REPUBLIKA.CO.ID, LOUISVILLE -- Para ilmuwan sepakat bahwa kasus setiap infeksi SARS-CoV-2, virus corona penyebab Covid-19, baik pada orang dewasa di Yaman atau anak-anak di Kentucky, Amerika Serikat (AS), memberi kesempatan lain bagi virus untuk bermutasi. Namun, melindungi sebagian besar populasi baru di mana pun di dunia ini dapat membatasi peluang tersebut.
Dalam rangka mengurangi kemungkinan penyebaran Covid-19, hampir semua negara bergegas melakukan upaya. Di AS, 28 juta anak-anak berusia lima hingga 11 tahun kini memenuhi syarat untuk mendapatkan vaksin Pfizer-BioNTech dengan dosis ukuran anak.
AS bahkan telah mengizinkan suntikan booster vaksin bagi semua orang dewasa sejak pekan lalu. Sementara itu, Austria telah mewajibkan semua orang dewasa untuk divaksinasi.
Memvaksinasi anak-anak juga berarti mengurangi penyebaran yang tak kentara (silent spread). Sebab, sebagian besar dari anak yang positif Covid-19 tidak memiliki gejala atau bergejala ringan.

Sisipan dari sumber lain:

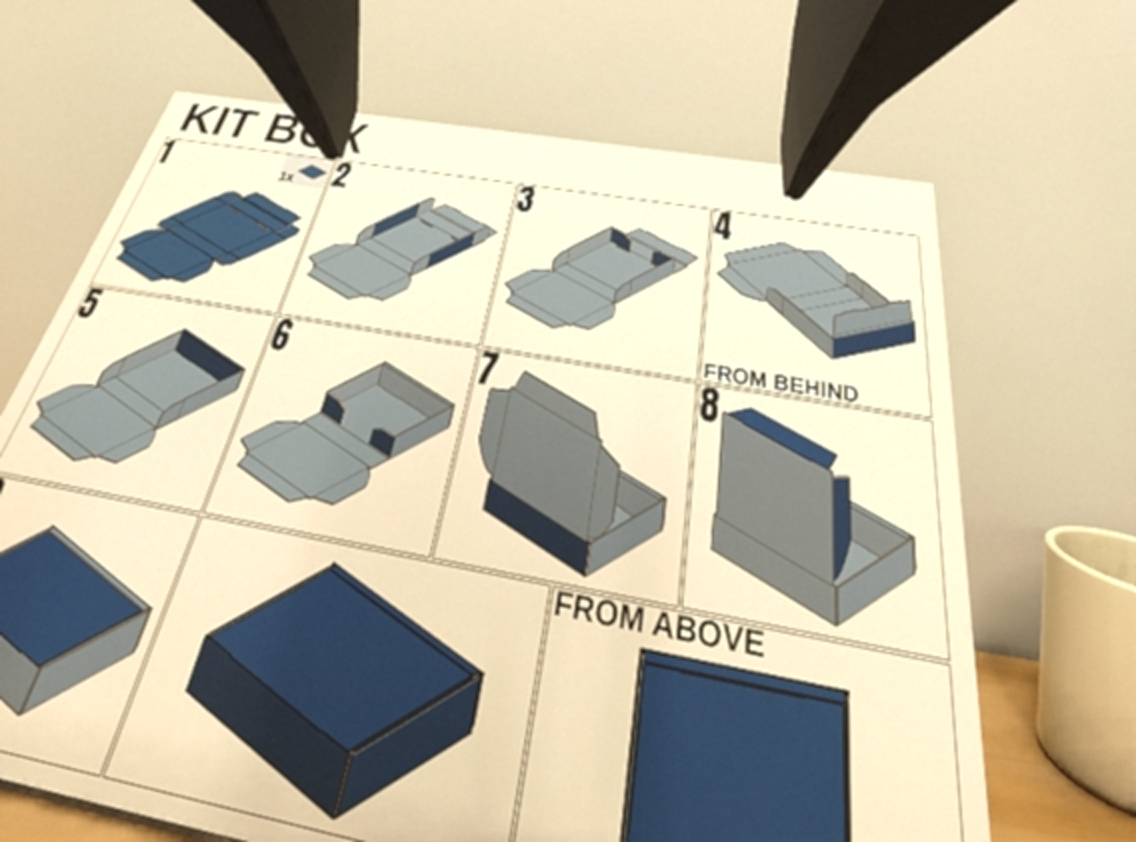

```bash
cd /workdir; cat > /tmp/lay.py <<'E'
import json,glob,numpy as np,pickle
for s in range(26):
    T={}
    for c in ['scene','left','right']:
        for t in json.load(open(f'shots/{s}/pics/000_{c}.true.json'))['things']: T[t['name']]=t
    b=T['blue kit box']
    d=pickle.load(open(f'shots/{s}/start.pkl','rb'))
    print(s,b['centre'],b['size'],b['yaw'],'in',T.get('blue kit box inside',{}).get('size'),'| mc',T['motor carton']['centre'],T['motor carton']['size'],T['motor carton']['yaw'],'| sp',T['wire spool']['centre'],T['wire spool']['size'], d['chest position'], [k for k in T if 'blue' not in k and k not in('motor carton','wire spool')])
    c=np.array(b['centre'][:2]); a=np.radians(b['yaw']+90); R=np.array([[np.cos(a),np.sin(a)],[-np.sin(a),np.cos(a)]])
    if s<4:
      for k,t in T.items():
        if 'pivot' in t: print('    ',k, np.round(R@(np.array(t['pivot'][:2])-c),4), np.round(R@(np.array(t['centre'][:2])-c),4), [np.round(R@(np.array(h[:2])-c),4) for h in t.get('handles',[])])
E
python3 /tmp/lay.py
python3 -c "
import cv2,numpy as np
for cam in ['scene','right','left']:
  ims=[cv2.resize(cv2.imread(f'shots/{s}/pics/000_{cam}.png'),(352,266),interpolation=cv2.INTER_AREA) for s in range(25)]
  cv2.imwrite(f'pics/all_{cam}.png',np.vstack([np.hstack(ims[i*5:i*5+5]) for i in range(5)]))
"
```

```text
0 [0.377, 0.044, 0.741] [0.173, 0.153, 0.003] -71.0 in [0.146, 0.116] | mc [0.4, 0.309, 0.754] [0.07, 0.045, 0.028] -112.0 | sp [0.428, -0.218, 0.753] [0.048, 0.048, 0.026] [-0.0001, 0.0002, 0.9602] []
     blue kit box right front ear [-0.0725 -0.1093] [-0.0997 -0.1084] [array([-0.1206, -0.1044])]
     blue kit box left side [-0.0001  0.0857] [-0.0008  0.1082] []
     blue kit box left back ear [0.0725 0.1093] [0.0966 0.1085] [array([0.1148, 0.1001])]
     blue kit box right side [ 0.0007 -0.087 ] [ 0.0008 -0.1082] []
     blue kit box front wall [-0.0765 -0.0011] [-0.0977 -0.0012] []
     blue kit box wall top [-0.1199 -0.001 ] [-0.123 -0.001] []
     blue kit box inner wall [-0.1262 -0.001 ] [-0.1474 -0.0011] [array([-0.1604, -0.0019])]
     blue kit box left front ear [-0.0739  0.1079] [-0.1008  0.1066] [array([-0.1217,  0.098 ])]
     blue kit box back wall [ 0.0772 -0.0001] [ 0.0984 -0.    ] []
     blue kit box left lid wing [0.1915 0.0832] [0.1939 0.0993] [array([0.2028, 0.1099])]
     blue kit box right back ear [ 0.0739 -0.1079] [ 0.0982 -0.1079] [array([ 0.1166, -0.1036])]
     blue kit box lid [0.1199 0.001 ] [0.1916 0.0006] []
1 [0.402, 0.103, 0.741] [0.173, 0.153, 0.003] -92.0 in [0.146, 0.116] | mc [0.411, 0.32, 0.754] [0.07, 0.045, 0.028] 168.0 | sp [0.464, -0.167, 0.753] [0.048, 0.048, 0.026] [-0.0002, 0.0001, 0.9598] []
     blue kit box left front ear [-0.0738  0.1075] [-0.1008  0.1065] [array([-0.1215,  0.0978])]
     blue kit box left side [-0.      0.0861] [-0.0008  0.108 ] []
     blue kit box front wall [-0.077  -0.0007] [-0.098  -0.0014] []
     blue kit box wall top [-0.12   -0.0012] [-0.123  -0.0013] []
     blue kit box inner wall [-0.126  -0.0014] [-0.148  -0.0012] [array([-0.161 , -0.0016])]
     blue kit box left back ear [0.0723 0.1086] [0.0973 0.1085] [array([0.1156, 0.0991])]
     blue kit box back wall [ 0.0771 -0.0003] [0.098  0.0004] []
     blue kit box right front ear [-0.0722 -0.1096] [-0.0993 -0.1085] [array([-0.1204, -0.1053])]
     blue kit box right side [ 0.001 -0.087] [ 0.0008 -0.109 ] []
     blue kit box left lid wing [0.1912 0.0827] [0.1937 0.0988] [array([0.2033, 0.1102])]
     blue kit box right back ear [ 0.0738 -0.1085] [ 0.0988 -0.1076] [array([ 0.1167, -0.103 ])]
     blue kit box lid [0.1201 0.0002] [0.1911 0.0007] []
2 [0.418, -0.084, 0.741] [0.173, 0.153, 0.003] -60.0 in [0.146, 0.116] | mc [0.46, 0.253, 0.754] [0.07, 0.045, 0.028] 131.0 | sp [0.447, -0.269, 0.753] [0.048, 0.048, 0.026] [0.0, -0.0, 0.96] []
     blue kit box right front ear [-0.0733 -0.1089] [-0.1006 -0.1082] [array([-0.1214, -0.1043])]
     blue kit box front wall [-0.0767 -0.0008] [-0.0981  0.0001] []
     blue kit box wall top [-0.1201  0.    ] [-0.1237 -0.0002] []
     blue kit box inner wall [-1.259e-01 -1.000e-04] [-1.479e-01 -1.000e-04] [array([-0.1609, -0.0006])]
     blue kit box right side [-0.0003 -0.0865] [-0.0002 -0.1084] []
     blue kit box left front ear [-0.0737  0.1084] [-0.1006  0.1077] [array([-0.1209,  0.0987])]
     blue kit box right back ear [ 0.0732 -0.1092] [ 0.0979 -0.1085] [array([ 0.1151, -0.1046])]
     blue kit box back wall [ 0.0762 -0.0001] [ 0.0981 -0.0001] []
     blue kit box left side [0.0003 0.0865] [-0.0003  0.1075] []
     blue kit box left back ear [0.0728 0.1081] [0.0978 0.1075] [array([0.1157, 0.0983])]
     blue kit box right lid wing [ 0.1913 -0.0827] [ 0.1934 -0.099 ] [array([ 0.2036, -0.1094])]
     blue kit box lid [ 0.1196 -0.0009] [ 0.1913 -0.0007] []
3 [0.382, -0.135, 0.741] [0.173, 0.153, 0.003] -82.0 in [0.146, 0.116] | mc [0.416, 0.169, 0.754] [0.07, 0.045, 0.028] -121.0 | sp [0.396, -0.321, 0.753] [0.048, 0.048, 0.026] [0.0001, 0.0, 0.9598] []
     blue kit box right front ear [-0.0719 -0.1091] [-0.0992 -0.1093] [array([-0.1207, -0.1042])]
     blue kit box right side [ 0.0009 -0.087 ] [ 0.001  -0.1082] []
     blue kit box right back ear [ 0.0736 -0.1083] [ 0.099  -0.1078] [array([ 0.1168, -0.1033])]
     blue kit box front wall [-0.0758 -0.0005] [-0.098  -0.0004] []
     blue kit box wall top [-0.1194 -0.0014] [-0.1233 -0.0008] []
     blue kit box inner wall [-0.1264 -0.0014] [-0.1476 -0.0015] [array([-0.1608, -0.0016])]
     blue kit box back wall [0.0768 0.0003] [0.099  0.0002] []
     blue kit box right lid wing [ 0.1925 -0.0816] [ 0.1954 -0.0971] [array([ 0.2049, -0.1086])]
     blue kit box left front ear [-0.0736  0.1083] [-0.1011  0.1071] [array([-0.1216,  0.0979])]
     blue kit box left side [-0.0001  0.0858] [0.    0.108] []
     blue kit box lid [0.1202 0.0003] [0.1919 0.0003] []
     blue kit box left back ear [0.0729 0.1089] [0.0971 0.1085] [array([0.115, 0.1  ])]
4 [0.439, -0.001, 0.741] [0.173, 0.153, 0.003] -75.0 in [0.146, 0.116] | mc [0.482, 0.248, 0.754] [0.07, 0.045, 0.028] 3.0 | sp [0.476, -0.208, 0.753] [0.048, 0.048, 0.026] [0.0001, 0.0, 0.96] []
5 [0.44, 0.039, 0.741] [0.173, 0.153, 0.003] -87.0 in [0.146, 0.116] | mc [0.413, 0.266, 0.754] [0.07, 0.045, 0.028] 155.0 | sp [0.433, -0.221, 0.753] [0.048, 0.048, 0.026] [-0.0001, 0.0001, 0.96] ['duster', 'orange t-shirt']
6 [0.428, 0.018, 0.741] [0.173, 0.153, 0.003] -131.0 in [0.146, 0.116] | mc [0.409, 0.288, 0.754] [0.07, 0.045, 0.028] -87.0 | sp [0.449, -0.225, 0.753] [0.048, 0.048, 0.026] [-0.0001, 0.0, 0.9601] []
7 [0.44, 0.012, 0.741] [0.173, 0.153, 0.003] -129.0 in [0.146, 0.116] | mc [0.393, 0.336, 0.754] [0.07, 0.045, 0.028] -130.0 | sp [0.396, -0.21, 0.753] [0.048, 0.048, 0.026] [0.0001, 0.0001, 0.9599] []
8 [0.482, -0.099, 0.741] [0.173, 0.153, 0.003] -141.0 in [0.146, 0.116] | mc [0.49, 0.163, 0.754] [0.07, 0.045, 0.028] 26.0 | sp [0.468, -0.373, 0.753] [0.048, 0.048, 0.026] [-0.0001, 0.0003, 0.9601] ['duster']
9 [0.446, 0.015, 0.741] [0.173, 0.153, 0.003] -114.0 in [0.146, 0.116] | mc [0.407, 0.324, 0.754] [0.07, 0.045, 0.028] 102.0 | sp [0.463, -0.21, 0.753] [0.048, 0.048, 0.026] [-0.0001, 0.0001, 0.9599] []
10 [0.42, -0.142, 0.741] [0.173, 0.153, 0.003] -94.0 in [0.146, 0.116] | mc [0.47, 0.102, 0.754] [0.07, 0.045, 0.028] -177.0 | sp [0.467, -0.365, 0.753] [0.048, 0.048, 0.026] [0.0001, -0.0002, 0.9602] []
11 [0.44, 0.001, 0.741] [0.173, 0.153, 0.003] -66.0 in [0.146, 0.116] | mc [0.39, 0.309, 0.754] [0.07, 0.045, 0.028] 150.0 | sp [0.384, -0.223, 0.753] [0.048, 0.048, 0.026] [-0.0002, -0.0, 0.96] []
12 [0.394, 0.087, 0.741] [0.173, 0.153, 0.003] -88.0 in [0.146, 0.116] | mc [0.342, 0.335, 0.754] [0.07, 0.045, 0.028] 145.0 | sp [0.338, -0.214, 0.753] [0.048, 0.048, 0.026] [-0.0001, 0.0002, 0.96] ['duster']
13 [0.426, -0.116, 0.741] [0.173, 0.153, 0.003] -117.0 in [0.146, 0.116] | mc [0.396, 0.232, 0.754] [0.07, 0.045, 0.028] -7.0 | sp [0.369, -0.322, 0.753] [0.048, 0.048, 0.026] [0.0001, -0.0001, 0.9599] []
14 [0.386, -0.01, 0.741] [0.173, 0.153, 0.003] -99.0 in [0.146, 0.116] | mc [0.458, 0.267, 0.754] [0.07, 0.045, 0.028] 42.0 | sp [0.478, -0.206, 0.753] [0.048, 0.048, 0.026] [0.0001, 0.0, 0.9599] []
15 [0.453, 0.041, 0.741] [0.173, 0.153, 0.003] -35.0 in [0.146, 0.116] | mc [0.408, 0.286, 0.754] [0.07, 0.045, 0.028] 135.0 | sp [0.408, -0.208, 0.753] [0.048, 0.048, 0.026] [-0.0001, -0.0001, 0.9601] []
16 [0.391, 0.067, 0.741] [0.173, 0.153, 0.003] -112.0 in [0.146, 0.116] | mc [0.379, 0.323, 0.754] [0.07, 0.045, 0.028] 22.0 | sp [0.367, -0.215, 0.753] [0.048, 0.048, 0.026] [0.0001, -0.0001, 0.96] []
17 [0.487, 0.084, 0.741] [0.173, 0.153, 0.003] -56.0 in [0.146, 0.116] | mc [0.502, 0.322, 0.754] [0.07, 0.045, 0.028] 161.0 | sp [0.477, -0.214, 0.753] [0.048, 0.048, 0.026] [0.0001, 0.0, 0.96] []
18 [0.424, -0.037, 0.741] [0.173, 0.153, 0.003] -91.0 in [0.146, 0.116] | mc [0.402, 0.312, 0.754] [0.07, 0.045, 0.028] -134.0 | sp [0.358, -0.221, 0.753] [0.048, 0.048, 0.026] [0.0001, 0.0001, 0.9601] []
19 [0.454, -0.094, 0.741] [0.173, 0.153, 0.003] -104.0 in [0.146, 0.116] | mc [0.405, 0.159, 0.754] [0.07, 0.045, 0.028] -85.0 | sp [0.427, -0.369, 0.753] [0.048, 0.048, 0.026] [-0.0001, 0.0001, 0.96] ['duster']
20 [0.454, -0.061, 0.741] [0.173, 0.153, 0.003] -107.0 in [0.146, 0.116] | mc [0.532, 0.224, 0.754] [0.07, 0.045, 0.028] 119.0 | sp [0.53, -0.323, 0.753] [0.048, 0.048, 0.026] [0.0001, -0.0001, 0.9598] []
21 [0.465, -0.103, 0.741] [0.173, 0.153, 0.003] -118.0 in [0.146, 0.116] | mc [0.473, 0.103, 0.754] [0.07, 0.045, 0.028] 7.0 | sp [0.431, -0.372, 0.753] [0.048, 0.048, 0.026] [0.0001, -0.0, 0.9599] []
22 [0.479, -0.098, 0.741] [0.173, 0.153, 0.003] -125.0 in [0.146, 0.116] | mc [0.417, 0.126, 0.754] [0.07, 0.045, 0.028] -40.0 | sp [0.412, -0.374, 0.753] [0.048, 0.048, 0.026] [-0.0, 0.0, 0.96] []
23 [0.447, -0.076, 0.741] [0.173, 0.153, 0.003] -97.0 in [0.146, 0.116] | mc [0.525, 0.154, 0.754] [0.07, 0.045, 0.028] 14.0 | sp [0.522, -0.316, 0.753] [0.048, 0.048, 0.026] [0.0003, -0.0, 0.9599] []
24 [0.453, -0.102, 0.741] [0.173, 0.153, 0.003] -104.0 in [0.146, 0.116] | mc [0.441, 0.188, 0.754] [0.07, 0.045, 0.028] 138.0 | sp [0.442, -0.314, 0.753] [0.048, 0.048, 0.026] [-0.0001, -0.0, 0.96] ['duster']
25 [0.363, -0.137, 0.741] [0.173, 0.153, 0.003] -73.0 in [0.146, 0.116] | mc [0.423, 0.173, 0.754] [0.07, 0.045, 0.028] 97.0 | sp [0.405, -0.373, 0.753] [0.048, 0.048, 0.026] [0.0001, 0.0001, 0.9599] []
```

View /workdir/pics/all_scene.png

Ilmuwan mengingatkan bahwa penyebaran secara tidak kentara itu membuat infeksi virus sulit reda. Sementara itu, ketika orang yang tertular semakin banyak, kemungkinan munculnya varian baru meningkat.
Seorang ahli virologi di University of Wisconsin-Madison di Amerika Serikat, David O'Connor, menyamakan infeksi dengan "tiket lotre yang kita berikan kepada virus". Hadiah utamanya (jackpot) adalah penularan oleh varian yang bahkan lebih berbahaya daripada delta yang beredar saat ini.
"Semakin sedikit orang yang terinfeksi, semakin sedikit tiket lotre yang dimiliki virus untuk bermutasi dan semakin kecil pula risiko kita semua dalam hal menghasilkan varian baru," kata O'Connor, dilansir AP, Selasa, (23/11).
O'Connor menjelaskan bahwa varian baru lebih mungkin muncul pada orang dengan sistem kekebalan yang lemah yang susah sembuh dari infeksi. Sementara itu, para peneliti sebelumnya tidak sepakat dengan anggapan bahwa anak-anak telah berkontribusi besar dalam penyebaran Covid-19.